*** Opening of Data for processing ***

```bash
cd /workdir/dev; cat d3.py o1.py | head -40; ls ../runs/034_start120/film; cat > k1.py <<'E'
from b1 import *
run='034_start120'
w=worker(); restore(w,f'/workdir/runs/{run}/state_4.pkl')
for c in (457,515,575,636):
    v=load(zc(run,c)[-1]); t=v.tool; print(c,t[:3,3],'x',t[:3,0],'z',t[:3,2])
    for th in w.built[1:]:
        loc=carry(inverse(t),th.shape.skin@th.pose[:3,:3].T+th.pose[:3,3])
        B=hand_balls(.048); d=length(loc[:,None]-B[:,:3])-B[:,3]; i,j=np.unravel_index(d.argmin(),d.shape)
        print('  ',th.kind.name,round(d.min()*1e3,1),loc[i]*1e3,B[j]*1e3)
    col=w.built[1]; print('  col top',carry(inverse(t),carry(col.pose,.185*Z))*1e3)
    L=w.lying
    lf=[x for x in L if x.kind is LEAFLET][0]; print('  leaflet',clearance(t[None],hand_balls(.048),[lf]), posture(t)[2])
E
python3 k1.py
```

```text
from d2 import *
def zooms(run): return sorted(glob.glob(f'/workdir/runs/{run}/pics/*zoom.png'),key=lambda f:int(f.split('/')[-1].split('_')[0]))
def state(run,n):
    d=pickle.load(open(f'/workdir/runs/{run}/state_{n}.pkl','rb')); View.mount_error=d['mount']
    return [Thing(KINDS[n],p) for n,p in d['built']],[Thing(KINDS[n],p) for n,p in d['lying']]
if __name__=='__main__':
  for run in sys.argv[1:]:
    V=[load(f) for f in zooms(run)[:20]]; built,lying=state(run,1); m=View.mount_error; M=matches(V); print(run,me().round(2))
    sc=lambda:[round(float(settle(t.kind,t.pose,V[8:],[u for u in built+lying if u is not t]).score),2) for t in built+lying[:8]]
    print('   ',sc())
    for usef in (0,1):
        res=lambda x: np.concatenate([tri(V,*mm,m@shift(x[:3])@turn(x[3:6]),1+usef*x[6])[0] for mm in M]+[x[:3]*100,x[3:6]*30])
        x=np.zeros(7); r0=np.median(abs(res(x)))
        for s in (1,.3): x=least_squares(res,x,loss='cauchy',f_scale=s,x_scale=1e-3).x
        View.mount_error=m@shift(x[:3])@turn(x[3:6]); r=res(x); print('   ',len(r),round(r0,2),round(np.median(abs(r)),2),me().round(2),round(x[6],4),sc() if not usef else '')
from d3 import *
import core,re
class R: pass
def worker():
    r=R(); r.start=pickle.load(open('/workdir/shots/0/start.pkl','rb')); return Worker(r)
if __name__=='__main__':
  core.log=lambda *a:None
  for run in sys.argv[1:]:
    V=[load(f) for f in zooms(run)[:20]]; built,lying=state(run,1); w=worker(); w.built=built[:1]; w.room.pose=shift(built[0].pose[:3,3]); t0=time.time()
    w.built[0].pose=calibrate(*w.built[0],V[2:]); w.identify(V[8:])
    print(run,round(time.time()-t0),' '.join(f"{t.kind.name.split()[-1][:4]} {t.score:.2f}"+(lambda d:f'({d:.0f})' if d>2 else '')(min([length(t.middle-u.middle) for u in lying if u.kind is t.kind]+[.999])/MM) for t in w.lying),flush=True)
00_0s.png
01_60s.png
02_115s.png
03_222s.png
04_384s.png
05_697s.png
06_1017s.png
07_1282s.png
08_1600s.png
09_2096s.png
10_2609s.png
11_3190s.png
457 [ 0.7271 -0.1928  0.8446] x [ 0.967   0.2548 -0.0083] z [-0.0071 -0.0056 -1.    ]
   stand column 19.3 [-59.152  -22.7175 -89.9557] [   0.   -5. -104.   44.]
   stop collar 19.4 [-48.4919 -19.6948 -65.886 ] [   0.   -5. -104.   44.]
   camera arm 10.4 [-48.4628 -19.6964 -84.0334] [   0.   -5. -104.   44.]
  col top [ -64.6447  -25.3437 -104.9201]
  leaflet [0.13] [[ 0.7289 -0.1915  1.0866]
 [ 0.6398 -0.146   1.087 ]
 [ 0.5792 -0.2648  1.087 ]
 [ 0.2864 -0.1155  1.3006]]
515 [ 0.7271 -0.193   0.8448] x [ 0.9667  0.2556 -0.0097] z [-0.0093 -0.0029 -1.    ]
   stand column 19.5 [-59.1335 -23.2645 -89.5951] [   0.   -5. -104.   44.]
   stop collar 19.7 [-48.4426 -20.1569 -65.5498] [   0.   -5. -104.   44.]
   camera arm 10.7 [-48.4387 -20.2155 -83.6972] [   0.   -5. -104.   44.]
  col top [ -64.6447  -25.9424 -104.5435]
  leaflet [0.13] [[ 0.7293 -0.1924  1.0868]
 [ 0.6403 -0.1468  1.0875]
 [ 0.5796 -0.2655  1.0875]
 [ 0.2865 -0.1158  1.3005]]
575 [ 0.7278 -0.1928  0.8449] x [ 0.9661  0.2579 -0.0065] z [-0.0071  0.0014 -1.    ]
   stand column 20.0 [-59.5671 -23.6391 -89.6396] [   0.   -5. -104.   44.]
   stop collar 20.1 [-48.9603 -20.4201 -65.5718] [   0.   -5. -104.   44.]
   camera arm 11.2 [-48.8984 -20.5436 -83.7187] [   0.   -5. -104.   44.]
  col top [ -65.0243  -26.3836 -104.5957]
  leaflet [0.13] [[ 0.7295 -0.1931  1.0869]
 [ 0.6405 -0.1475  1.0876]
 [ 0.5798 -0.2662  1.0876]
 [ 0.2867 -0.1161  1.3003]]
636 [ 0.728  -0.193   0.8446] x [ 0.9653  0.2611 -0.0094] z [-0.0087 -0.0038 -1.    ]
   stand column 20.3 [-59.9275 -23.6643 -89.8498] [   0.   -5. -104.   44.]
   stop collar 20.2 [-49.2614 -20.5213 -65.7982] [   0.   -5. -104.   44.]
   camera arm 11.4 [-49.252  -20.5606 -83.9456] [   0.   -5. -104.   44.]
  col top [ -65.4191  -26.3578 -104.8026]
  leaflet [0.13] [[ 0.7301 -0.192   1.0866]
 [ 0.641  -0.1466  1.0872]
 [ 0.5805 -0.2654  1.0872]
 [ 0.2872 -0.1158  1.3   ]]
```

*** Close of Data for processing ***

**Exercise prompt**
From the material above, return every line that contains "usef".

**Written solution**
    for usef in (0,1):
        res=lambda x: np.concatenate([tri(V,*mm,m@shift(x[:3])@turn(x[3:6]),1+usef*x[6])[0] for mm in M]+[x[:3]*100,x[3:6]*30])
        View.mount_error=m@shift(x[:3])@turn(x[3:6]); r=res(x); print('   ',len(r),round(r0,2),round(np.median(abs(r)),2),me().round(2),round(x[6],4),sc() if not usef else '')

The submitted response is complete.